The corpus doesn’t want to carry all three numbers directly. Every milestone attracts down a portion whereas the remainder retains compounding.
The correct portfolio for Ananya
The correct shift for Abhijeet is to cap his SSY contribution at Rs 75,000 a 12 months, half the present quantity, and redirect the freed Rs 6,250 a month into his fairness SIP, taking it from Rs 15,000 to Rs 21,250. The brand new break up sits at roughly 77 per cent fairness and 23 per cent debt.
For the fairness portion, a flexi-cap or multi-cap fund is the appropriate core holding. Each enable the fund supervisor to speculate throughout massive, mid and small-sized firms, which fits a protracted horizon effectively. Mid- and small-cap publicity generates greater long-term development potential; the large-cap portion supplies relative stability throughout downturns.
If Abhijeet nonetheless claims deductions beneath the previous tax regime, an ELSS fund can change the redirected Rs 6,250 every month, because it carries the identical 80C tax profit the SSY contribution did.

A 7 per cent annual step-up on the SIP, roughly in step with a modest annual wage enhance, retains contributions rising with earnings with out requiring a acutely aware determination annually.
The inflation charge for undergrad and postgrad is taken into account to be 8 per cent every year, whereas the marriage purpose is taken into account to be 6 per cent p.a.
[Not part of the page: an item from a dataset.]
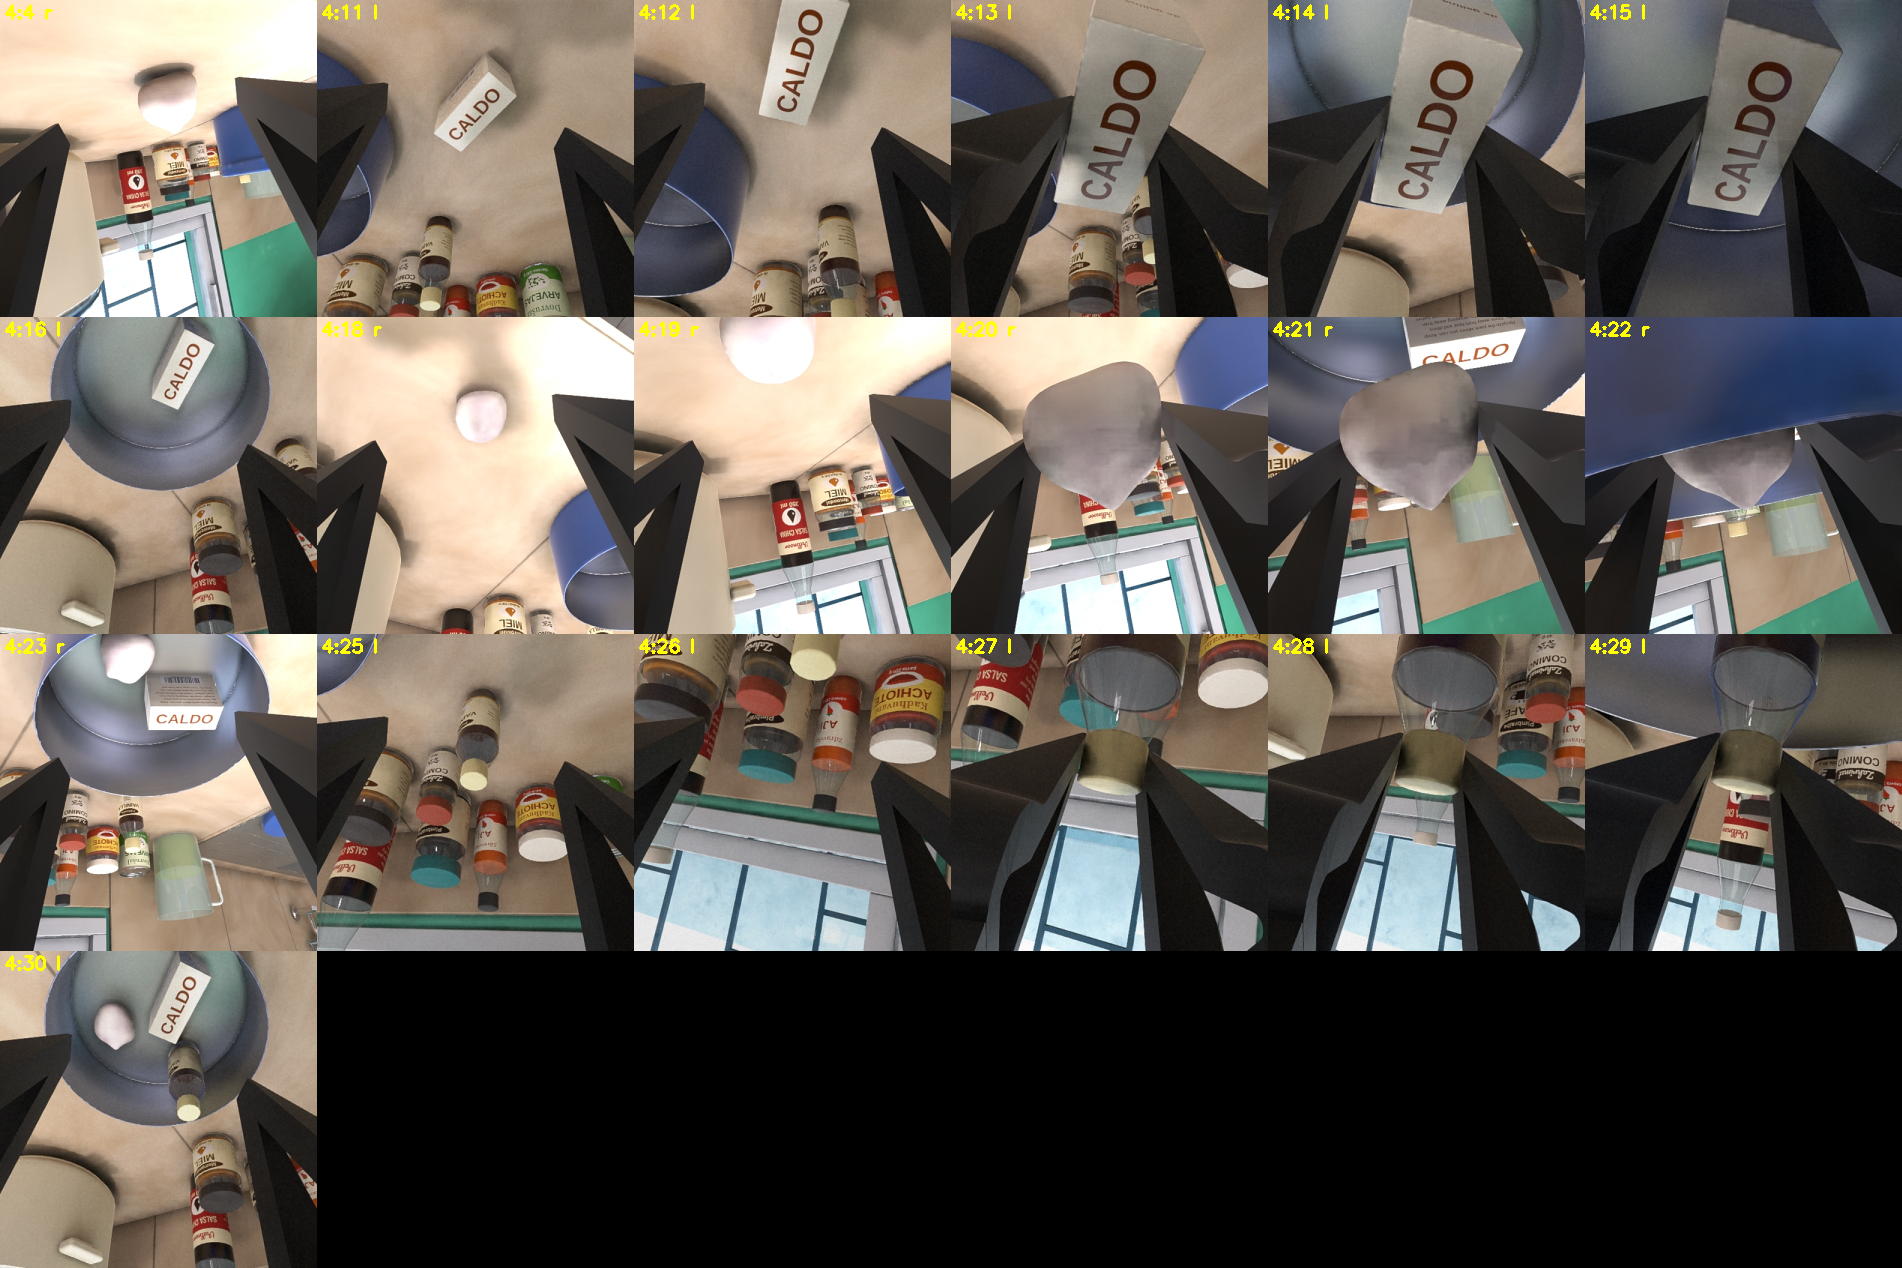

The speed of return for fairness is taken into account to be 12 per cent p.a., and for SSY, 8.2 per cent p.a.
Simulating the outcomes with the revised plan in an identical surroundings, 12 per cent annual development in fairness mutual funds and eight.2 per cent in SSY, all three milestones are funded, with a Rs 40 lakh cushion on the wedding ceremony.
The default 55:45 plan funds the primary two however falls Rs 1 crore quick on the final one. The allocation was the one factor that modified.
Two issues value understanding
The final mile. Fairness builds the corpus. It’s also the incorrect place to carry cash two years earlier than you want it. Start shifting the goal-specific portion right into a short-duration debt fund 24 to 36 months earlier than every milestone. Shift the undergraduate corpus when Ananya turns 15, the postgraduate corpus at 19 and the marriage corpus at 24. Many in any other case sound plans come aside at precisely this stage.
Investing in Ananya’s identify. Part 64(1A) of the Revenue Tax Act treats earnings earned in a minor’s identify because the mother or father’s earnings till the kid turns 18, which neutralises the supposed tax saving solely. There’s additionally operational friction: a minor PAN, necessary folio conversion at 18 and parent-as-guardian on each transaction. None of that is definitely worth the effort. Maintain the mutual funds in your individual identify, earmark the corpus on a monitoring sheet for Ananya’s targets and switch the models to her identify when she turns 18 through MF Central or the CAMS portal. SSY is the real exception. It’s, by design, a beneficiary account within the youngster’s identify.
The price of rising up is excessive and rising. The reply shouldn’t be a particular youngster plan or a bundled insurance coverage product. It’s the proper allocation, held for lengthy sufficient, with a transparent plan for the previous couple of years earlier than every milestone arrives.
That’s it. The whole lot else is noise.
Additionally learn: Course of earlier than efficiency
This text was initially revealed on Might 20, 2026.